Instinctivement méfiante face aux clones comme « le Retour de l’Univers-bis », « La renaissance du Sélénite à puces » ou « La Vengeance de la Mer rouge », nous nous étions sagement tenue à l’écart de la revue « Fiction », ressuscitée d’entre les morts par Les moutons électriques.
Erreur ?
« Sans doute », sommes-nous tentée de répondre, suite à la lecture, ou plutôt, la dévoration goulue du tome 4 de la nouvelle “anthologie périodique de Fantasy et de Science Fiction”.

À moins que (on se console comme on peut) ce numéro ne soit le plus abouti, après deux années d’existence. On verifiera.

L’objet, d’aspect agréable et sérieux, s’orne d’une couverture signée Mœbius, annonçant la teinte dominante « bande dessinée et mathématique » de la sélection.

Les nouvelles, tout d’abord, constituent un ensemble extrêmement varié par les thèmes abordés, le ton des auteurs, le style et la taille des textes.

Voici, pour chacune d’elles, quelques mots, livrés dans le sens inverse de lecture :

« L’Autel des enfants perdus » de Poul Anderson surprend un peu de la part de l’auteur des « Patrouilles du temps ». À mesure qu’elle se rapproche de l’autel des enfants perdus, la narratrice nous livre, par couches successives une peinture de ce qui semble le nœud, ancien, de ses difficultés de femme adulte. Qui est cette Jenny qui parle dans sa tête ?

À quoi pensent les auteurs de Fantasy quand ils lancent leurs héros, épisode après épisode, dans des batailles sanglantes et au dénouement prévisible ? Sûrement pas aux états d’âme de ceux-ci, à leur envie d’autre chose ou à leur sensibilité. Marie, secrétaire du prolifique et irrascible Ashmolean a peut-être l’occasion d’y changer quelque chose. C’est ce que raconte Jeffrey Ford dans « L’auteur de Fantasy et son assistante », un texte inspiré auquel il reconnaît une grande part autobiographique.

Étrange parmi des étrangetés, le texte de David Calvo, « Instruction au sosie », laisse un sentiment de malaise. Comment devenir encore moins que glandeur ? L’étudiant lymphatique et laboriphobe va l’apprendre progressivement, après avoir accepté de participer à des expériences rémunérées au labo des sciences cognitives.

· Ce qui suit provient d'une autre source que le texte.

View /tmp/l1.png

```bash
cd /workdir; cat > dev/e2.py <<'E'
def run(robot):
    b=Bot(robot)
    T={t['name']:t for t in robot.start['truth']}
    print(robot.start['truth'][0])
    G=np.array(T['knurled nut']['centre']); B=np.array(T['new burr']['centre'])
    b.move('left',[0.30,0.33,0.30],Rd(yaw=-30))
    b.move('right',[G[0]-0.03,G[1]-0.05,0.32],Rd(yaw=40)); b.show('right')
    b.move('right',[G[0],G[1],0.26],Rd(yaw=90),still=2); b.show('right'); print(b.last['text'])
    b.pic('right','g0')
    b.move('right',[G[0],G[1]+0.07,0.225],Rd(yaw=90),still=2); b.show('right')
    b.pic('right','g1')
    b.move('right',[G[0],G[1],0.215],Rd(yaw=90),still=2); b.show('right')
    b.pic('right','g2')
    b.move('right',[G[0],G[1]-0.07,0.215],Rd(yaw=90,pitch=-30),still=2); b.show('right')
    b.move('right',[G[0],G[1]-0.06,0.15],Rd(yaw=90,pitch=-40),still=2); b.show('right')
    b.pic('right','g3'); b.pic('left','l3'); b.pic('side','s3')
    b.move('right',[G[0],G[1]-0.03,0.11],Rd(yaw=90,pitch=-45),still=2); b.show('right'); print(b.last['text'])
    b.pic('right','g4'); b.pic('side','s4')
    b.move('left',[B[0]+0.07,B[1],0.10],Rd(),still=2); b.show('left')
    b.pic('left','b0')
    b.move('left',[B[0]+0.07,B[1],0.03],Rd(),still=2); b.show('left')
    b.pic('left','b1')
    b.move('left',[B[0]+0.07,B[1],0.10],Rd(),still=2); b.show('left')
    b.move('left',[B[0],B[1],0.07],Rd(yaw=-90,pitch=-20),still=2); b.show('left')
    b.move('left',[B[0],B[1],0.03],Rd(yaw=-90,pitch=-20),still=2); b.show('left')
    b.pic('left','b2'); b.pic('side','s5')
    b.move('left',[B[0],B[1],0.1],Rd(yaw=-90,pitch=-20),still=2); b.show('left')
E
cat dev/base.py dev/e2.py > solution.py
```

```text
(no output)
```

Les dessinateurs de talent ont des images dans la tête. S’ils pouvaient leur donner forme en les peignant sur la toile tendue du ciel ? Que se passerait-il si une poignée de ces dibujantes pouvaient intervenir, rassemblés sous la bannière de Lorca, en pleine guerre d’Espagne ? Xavier Maumejean crée pour ce texte, « Notre dame d’Heisenberg », une impossibilité si bien liée à la réalité des sentiments humains, qu’on le croit, qu’on le suit, jusque dans les nuages.

Edwin, fils de fermier, appelé à reprendre l’activité familiale ne rêve que d’étoiles. Quand, enthousiaste, il entre en apprentissage chez le Grand Astronome, il est donc certain d’avancer vers son destin. Sur place, Forth, le fils du maître et son successeur désigné ne semble pourtant pas réaliser sa chance de pouvoir non seulement observer, mais aussi régler, avec des appareillages complexes, la course des corps célestes. Tout s’expliquera au cours d’une longue « Veillée d’astres » qui donne son titre à ce texte de James Stoddardà la fois rond et irréel comme un songe d’enfant, et cruel comme la vie.

« Terre promise »de Steven Utley est un récit empreint d’émotion. Dick, vieux paléontologue grincheux, peste sur son lit de mort. Il lui aurait été plus facile de partir s’il ne venait d’apprendre la nouvelle de la plus grande découverte scientifique de tous les temps. Alors ses collègues ont l’idée de lui faire un dernier cadeau.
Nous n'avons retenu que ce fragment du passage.